Frage an Brigitte Zypries von Michael G. bezüglich Jugend
Sehr geehrte Frau Zypries,
im Grundgesetz, derzeit in aller Munde, steht von Anfang an unter Artikel 6 Absatz 5 der Satz: "Den unehelichen Kindern sind durch die Gesetzgebung die gleichen Bedingungen für die leibliche und seelische Entwicklung und ihre Stellung in der Gesellschaft zu schaffen wie den ehelichen Kindern"
Warum gehören nichtehliche Väter nur dann dazu, wenn die Kindesmutter das nach gutdünken erlaubt?
Eine unverheiratet Mutter hat nun grundsätzlich den gleichen Anspruch gegenüber dem unehelichen Kindesvater wie eine Verheiratet. Warum hat der Uneheliche Vater nicht die gleichen Ansprüche wie ein Verheirateter?
Sehr geehrter Herr Gaese,
bei der von Ihnen aufgeworfenen Problematik handelt es sich um ein ebenso wichtiges wie schwieriges Thema, dem meine besondere Aufmerksamkeit gilt.
Nach der Kindschaftsrechtsreform von 1998 gibt es ein gemeinsames Sorgerecht nur, wenn die Eltern sich darüber einig sind oder heiraten, ansonsten ist allein die Mutter sorgeberechtigt (§ 1626a des Bürgerlichen Gesetzbuchs [BGB]). Viele teilen Ihre Kritik, dass ein Vater gegen den Willen der Mutter kaum eine Chance hat, das Sorgerecht für das gemeinsame Kind zu erhalten. Der Gesetzgeber nahm damals allerdings an, dass eine erzwungene Gemeinsamkeit bei einer Vielzahl flüchtiger instabiler nichtehelicher Beziehungen erhebliche Nachteile für das Kindeswohl hat. Die daraus resultierenden Streitigkeiten würden letztlich auf dem Rücken des Kindes ausgetragen und könnten so das Kindeswohl beeinträchtigen.
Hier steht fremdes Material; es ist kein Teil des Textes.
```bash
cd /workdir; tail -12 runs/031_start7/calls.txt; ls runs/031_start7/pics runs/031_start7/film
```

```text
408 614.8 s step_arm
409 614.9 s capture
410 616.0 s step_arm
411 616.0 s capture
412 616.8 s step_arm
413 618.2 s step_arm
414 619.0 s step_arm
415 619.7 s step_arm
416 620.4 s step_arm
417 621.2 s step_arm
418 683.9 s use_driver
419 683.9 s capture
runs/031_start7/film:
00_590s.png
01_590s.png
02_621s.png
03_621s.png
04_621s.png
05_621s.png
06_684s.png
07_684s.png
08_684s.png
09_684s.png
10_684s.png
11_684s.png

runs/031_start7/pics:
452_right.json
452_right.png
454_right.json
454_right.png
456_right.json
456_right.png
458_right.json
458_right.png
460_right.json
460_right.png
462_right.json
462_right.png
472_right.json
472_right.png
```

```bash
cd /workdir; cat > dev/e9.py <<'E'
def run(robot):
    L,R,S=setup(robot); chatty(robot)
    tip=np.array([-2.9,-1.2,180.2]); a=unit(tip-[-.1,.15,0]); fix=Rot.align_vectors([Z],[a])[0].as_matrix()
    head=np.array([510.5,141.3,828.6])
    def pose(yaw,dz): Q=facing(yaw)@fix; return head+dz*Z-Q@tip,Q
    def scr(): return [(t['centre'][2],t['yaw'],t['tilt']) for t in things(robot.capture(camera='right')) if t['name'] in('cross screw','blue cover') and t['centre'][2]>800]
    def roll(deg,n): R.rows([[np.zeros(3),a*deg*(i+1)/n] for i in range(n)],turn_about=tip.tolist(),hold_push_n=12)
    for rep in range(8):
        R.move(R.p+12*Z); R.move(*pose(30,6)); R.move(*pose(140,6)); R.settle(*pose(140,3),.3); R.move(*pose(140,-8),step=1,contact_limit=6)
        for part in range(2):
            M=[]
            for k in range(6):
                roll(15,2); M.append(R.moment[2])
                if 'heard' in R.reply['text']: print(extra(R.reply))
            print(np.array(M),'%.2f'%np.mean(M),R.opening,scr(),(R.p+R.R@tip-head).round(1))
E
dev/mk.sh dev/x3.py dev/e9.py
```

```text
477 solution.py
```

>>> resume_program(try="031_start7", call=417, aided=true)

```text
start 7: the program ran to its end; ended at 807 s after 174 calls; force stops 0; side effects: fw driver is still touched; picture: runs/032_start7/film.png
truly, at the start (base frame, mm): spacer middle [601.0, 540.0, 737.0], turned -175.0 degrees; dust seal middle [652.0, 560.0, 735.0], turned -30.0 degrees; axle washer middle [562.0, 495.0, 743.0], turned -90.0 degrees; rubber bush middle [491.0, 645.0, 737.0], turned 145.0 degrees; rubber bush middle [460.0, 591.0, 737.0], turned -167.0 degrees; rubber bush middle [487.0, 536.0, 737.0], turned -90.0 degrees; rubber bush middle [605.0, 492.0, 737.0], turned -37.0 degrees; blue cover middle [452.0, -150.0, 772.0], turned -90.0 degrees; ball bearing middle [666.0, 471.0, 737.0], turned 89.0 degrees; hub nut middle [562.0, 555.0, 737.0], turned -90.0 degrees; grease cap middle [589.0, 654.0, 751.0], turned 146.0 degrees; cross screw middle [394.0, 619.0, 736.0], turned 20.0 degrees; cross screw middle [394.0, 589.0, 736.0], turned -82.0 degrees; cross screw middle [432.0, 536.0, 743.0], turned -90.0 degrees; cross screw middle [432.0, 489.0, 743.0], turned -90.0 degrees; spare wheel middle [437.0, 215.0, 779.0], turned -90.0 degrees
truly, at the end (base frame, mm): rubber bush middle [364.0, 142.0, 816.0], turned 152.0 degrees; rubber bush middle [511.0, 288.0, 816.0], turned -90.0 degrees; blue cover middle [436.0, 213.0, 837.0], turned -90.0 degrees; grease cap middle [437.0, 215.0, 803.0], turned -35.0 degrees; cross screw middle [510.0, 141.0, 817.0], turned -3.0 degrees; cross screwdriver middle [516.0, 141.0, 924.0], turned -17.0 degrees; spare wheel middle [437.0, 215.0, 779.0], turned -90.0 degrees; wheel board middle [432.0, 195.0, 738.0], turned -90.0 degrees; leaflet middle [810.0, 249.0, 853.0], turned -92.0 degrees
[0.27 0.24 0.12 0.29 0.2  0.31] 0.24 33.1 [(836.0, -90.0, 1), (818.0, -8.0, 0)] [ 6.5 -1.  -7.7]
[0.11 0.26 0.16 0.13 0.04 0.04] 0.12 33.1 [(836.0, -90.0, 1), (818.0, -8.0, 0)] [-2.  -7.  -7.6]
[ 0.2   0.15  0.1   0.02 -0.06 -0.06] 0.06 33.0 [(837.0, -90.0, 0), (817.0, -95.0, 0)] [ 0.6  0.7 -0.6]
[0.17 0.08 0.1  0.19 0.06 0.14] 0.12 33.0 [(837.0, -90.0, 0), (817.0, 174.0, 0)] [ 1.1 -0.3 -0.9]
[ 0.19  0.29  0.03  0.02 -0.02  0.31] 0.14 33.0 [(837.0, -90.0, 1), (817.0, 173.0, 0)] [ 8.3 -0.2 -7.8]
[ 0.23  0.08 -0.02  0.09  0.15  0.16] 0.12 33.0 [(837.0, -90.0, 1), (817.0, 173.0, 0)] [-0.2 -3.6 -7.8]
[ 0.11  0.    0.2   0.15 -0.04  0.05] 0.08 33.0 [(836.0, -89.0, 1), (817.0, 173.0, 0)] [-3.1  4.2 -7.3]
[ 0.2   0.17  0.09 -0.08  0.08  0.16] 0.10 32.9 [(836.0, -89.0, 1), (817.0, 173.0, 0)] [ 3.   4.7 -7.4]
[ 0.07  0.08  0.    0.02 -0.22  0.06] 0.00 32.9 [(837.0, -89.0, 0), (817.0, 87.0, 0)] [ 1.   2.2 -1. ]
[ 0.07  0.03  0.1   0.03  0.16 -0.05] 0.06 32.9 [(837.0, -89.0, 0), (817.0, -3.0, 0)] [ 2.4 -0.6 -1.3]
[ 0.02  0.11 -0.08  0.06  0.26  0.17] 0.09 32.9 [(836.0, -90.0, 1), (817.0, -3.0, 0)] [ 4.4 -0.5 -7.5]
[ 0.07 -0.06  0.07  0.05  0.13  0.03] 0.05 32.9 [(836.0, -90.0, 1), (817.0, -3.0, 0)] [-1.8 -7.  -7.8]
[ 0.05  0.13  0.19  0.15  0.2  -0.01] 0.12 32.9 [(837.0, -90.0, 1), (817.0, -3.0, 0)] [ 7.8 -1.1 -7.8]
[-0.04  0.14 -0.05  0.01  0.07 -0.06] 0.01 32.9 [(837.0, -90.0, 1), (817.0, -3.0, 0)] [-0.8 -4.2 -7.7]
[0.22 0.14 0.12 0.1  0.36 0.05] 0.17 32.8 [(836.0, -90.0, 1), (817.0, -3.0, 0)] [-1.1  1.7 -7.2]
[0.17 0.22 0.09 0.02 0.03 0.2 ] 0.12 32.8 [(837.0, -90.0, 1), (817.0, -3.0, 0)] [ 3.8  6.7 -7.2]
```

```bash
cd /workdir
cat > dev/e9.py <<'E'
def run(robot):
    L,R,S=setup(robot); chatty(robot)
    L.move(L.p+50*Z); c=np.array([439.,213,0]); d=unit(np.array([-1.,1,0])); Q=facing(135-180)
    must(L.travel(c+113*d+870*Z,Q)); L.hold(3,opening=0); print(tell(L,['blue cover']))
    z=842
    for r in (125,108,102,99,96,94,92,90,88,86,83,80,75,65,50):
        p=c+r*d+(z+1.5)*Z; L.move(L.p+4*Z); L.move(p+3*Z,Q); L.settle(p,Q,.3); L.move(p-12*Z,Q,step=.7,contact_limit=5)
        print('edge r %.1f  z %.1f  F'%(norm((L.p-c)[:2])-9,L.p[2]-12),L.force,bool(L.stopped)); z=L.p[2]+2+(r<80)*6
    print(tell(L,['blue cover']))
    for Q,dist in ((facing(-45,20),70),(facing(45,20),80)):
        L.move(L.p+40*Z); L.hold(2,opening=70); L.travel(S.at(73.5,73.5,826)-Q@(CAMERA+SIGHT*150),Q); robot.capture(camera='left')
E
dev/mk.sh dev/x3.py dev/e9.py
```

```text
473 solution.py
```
Der Gesetzgeber hat also von den nichtverheirateten Eltern die Einigkeit über das gemeinsame Sorgerecht oder die Heirat als Zeichen dafür verlangt, dass die Eltern bereit und in der Lage sind, das Sorgerecht zum Wohl des Kindes gemeinsam auszuüben. Das Bundesverfassungsgericht hat § 1626a BGB überprüft und in seiner Entscheidung vom 29. Januar 2003 im Wesentlichen für verfassungsmäßig erklärt. Das Gericht hat dem Gesetzgeber aber aufgegeben, die tatsächliche Entwicklung weiter zu beobachten und zu prüfen, ob die Annahmen des Gesetzgebers auch vor der Wirklichkeit Bestand haben. Zu einer der maßgeblichen Annahmen zählt dabei, dass eine Mutter, die mit dem Vater und dem Kind zusammenlebt und gleichwohl keine Sorgeerklärung abgibt, dafür schwerwiegende Kindeswohlgründe hat. Um zu klären, ob diese Annahme heute noch stimmt, habe ich eine wissenschaftliche Studie in Auftrag gegeben. Diese soll klären, ob das geltende Recht tatsächlich dem Kindeswohl entspricht oder ob wir beim gemeinsamen Sorgerecht etwas verändern müssen.
Unabhängig davon, ob die Eltern die Sorge für das Kind gemeinsam ausüben oder ob sie einem Elternteil allein zusteht, bestehen Umgangsrechte zwischen dem Kind und dem nicht mit ihm zusammenlebenden Elternteil. Nach § 1684 Abs. 1 Satz 1 BGB hat das Kind ein Recht auf Umgang mit jedem Elternteil; jeder Elternteil ist zum Umgang mit dem Kind verpflichtet und berechtigt. Die Einführung dieser Bestimmung ist ein wichtiger Erfolg der Kindschaftsrechtsreform.